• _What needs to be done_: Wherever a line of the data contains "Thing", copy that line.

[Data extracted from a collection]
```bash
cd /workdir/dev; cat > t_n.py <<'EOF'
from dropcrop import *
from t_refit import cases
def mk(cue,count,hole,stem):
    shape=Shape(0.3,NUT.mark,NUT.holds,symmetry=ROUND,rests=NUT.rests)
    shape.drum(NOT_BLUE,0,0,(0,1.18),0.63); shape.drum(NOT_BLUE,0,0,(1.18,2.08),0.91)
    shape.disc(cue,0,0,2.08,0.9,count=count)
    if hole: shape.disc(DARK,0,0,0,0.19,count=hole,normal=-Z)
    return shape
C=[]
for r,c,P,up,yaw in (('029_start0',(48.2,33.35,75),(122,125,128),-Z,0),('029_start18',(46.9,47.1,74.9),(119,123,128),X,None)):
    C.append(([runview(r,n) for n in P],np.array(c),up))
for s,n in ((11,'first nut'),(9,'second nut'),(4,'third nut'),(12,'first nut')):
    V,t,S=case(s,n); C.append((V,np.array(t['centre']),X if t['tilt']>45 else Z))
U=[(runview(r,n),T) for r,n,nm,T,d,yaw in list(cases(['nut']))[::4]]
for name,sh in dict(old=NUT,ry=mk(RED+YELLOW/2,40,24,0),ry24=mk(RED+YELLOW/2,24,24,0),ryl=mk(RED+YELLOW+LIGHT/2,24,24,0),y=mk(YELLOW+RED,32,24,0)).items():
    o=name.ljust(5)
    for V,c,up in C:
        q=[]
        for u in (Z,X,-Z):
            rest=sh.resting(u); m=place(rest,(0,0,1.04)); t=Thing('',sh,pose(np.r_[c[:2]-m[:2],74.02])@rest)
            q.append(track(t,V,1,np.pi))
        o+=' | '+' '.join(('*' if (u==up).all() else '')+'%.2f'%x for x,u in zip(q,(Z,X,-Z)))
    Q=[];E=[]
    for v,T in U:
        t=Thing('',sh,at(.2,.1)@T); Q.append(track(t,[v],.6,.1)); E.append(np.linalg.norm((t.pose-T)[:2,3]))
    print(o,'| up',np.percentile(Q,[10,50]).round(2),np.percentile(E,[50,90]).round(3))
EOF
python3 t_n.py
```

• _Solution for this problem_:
            rest=sh.resting(u); m=place(rest,(0,0,1.04)); t=Thing('',sh,pose(np.r_[c[:2]-m[:2],74.02])@rest)
        t=Thing('',sh,at(.2,.1)@T); Q.append(track(t,[v],.6,.1)); E.append(np.linalg.norm((t.pose-T)[:2,3]))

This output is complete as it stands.